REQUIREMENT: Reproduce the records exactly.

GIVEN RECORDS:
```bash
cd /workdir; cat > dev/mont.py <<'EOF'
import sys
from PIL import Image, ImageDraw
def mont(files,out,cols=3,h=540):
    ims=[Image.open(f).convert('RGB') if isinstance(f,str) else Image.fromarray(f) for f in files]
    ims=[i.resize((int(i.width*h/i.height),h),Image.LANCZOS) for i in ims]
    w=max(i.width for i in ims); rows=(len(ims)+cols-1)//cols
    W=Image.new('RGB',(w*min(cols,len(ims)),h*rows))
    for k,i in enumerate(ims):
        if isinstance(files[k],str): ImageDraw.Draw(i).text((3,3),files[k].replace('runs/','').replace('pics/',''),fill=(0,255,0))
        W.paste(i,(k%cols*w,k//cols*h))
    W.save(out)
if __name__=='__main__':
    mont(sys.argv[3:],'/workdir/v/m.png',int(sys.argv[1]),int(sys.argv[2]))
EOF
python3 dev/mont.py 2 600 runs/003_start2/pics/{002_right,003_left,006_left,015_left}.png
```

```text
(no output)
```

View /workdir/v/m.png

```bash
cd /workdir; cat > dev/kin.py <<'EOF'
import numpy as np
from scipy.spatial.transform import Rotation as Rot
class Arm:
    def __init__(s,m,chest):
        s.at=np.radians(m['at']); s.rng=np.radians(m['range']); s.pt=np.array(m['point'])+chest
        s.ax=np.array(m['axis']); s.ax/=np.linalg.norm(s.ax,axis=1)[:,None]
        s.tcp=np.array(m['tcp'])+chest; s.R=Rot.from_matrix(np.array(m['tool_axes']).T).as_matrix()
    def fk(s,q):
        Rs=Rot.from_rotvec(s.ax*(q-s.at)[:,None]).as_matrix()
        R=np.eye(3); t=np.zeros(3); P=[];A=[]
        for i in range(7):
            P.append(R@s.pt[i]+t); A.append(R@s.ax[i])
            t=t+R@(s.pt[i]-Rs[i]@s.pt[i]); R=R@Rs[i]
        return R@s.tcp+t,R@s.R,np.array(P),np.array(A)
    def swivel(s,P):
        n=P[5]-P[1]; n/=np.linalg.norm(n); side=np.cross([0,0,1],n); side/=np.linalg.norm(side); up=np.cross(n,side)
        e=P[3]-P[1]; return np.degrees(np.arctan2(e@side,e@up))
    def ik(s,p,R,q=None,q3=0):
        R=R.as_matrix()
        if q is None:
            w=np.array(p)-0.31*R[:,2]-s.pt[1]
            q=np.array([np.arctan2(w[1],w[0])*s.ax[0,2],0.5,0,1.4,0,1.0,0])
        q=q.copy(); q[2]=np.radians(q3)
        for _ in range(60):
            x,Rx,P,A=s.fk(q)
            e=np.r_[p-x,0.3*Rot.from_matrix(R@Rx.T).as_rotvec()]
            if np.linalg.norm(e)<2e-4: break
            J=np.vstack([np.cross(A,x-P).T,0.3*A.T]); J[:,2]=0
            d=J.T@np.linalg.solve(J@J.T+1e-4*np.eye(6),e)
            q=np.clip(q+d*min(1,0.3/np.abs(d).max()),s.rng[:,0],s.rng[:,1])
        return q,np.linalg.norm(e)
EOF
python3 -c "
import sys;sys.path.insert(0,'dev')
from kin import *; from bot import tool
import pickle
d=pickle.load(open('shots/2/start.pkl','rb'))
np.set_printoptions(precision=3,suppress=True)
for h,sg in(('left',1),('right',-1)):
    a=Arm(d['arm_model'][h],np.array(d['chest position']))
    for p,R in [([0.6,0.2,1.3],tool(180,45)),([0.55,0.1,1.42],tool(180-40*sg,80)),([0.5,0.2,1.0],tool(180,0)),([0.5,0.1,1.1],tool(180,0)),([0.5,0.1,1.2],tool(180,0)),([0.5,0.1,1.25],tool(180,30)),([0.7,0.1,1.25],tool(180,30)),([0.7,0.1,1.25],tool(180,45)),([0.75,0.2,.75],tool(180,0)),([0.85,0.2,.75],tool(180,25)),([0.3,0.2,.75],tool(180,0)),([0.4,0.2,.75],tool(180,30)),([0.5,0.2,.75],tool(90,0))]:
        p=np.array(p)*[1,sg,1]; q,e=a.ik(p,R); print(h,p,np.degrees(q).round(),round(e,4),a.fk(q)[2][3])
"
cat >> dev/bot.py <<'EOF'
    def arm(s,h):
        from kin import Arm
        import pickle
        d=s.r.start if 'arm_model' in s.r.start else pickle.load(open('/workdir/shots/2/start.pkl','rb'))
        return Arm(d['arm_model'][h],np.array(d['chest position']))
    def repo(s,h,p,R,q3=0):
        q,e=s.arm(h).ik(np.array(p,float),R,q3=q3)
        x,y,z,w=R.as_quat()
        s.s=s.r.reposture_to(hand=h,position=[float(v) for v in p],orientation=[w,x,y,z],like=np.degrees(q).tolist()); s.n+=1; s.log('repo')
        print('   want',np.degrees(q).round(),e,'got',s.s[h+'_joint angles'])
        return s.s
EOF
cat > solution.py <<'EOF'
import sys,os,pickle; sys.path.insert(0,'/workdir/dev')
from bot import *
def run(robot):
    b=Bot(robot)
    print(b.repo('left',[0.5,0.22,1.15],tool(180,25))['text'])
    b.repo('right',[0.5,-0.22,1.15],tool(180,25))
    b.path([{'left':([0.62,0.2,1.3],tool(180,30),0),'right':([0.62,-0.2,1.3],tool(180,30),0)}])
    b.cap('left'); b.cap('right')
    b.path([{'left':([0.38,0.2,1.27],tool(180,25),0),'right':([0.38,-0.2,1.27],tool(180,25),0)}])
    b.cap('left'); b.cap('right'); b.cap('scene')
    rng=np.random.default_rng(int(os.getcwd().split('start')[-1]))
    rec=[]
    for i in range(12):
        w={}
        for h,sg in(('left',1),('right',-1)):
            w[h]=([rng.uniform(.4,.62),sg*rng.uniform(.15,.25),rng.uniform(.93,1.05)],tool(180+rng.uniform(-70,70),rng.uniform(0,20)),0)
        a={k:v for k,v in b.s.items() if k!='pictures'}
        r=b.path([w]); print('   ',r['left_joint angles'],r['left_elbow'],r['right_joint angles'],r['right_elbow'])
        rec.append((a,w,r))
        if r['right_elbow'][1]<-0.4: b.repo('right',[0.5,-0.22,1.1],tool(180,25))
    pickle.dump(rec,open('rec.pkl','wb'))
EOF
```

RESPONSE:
```bash
cd /workdir; cat > dev/mont.py <<'EOF'
import sys
from PIL import Image, ImageDraw
def mont(files,out,cols=3,h=540):
    ims=[Image.open(f).convert('RGB') if isinstance(f,str) else Image.fromarray(f) for f in files]
    ims=[i.resize((int(i.width*h/i.height),h),Image.LANCZOS) for i in ims]
    w=max(i.width for i in ims); rows=(len(ims)+cols-1)//cols
    W=Image.new('RGB',(w*min(cols,len(ims)),h*rows))
    for k,i in enumerate(ims):
        if isinstance(files[k],str): ImageDraw.Draw(i).text((3,3),files[k].replace('runs/','').replace('pics/',''),fill=(0,255,0))
        W.paste(i,(k%cols*w,k//cols*h))
    W.save(out)
if __name__=='__main__':
    mont(sys.argv[3:],'/workdir/v/m.png',int(sys.argv[1]),int(sys.argv[2]))
EOF
python3 dev/mont.py 2 600 runs/003_start2/pics/{002_right,003_left,006_left,015_left}.png
```

```text
(no output)
```

View /workdir/v/m.png

```bash
cd /workdir; cat > dev/kin.py <<'EOF'
import numpy as np
from scipy.spatial.transform import Rotation as Rot
class Arm:
    def __init__(s,m,chest):
        s.at=np.radians(m['at']); s.rng=np.radians(m['range']); s.pt=np.array(m['point'])+chest
        s.ax=np.array(m['axis']); s.ax/=np.linalg.norm(s.ax,axis=1)[:,None]
        s.tcp=np.array(m['tcp'])+chest; s.R=Rot.from_matrix(np.array(m['tool_axes']).T).as_matrix()
    def fk(s,q):
        Rs=Rot.from_rotvec(s.ax*(q-s.at)[:,None]).as_matrix()
        R=np.eye(3); t=np.zeros(3); P=[];A=[]
        for i in range(7):
            P.append(R@s.pt[i]+t); A.append(R@s.ax[i])
            t=t+R@(s.pt[i]-Rs[i]@s.pt[i]); R=R@Rs[i]
        return R@s.tcp+t,R@s.R,np.array(P),np.array(A)
    def swivel(s,P):
        n=P[5]-P[1]; n/=np.linalg.norm(n); side=np.cross([0,0,1],n); side/=np.linalg.norm(side); up=np.cross(n,side)
        e=P[3]-P[1]; return np.degrees(np.arctan2(e@side,e@up))
    def ik(s,p,R,q=None,q3=0):
        R=R.as_matrix()
        if q is None:
            w=np.array(p)-0.31*R[:,2]-s.pt[1]
            q=np.array([np.arctan2(w[1],w[0])*s.ax[0,2],0.5,0,1.4,0,1.0,0])
        q=q.copy(); q[2]=np.radians(q3)
        for _ in range(60):
            x,Rx,P,A=s.fk(q)
            e=np.r_[p-x,0.3*Rot.from_matrix(R@Rx.T).as_rotvec()]
            if np.linalg.norm(e)<2e-4: break
            J=np.vstack([np.cross(A,x-P).T,0.3*A.T]); J[:,2]=0
            d=J.T@np.linalg.solve(J@J.T+1e-4*np.eye(6),e)
            q=np.clip(q+d*min(1,0.3/np.abs(d).max()),s.rng[:,0],s.rng[:,1])
        return q,np.linalg.norm(e)
EOF
python3 -c "
import sys;sys.path.insert(0,'dev')
from kin import *; from bot import tool
import pickle
d=pickle.load(open('shots/2/start.pkl','rb'))
np.set_printoptions(precision=3,suppress=True)
for h,sg in(('left',1),('right',-1)):
    a=Arm(d['arm_model'][h],np.array(d['chest position']))
    for p,R in [([0.6,0.2,1.3],tool(180,45)),([0.55,0.1,1.42],tool(180-40*sg,80)),([0.5,0.2,1.0],tool(180,0)),([0.5,0.1,1.1],tool(180,0)),([0.5,0.1,1.2],tool(180,0)),([0.5,0.1,1.25],tool(180,30)),([0.7,0.1,1.25],tool(180,30)),([0.7,0.1,1.25],tool(180,45)),([0.75,0.2,.75],tool(180,0)),([0.85,0.2,.75],tool(180,25)),([0.3,0.2,.75],tool(180,0)),([0.4,0.2,.75],tool(180,30)),([0.5,0.2,.75],tool(90,0))]:
        p=np.array(p)*[1,sg,1]; q,e=a.ik(p,R); print(h,p,np.degrees(q).round(),round(e,4),a.fk(q)[2][3])
"
cat >> dev/bot.py <<'EOF'
    def arm(s,h):
        from kin import Arm
        import pickle
        d=s.r.start if 'arm_model' in s.r.start else pickle.load(open('/workdir/shots/2/start.pkl','rb'))
        return Arm(d['arm_model'][h],np.array(d['chest position']))
    def repo(s,h,p,R,q3=0):
        q,e=s.arm(h).ik(np.array(p,float),R,q3=q3)
        x,y,z,w=R.as_quat()
        s.s=s.r.reposture_to(hand=h,position=[float(v) for v in p],orientation=[w,x,y,z],like=np.degrees(q).tolist()); s.n+=1; s.log('repo')
        print('   want',np.degrees(q).round(),e,'got',s.s[h+'_joint angles'])
        return s.s
EOF
cat > solution.py <<'EOF'
import sys,os,pickle; sys.path.insert(0,'/workdir/dev')
from bot import *
def run(robot):
    b=Bot(robot)
    print(b.repo('left',[0.5,0.22,1.15],tool(180,25))['text'])
    b.repo('right',[0.5,-0.22,1.15],tool(180,25))
    b.path([{'left':([0.62,0.2,1.3],tool(180,30),0),'right':([0.62,-0.2,1.3],tool(180,30),0)}])
    b.cap('left'); b.cap('right')
    b.path([{'left':([0.38,0.2,1.27],tool(180,25),0),'right':([0.38,-0.2,1.27],tool(180,25),0)}])
    b.cap('left'); b.cap('right'); b.cap('scene')
    rng=np.random.default_rng(int(os.getcwd().split('start')[-1]))
    rec=[]
    for i in range(12):
        w={}
        for h,sg in(('left',1),('right',-1)):
            w[h]=([rng.uniform(.4,.62),sg*rng.uniform(.15,.25),rng.uniform(.93,1.05)],tool(180+rng.uniform(-70,70),rng.uniform(0,20)),0)
        a={k:v for k,v in b.s.items() if k!='pictures'}
        r=b.path([w]); print('   ',r['left_joint angles'],r['left_elbow'],r['right_joint angles'],r['right_elbow'])
        rec.append((a,w,r))
        if r['right_elbow'][1]<-0.4: b.repo('right',[0.5,-0.22,1.1],tool(180,25))
    pickle.dump(rec,open('rec.pkl','wb'))
EOF
```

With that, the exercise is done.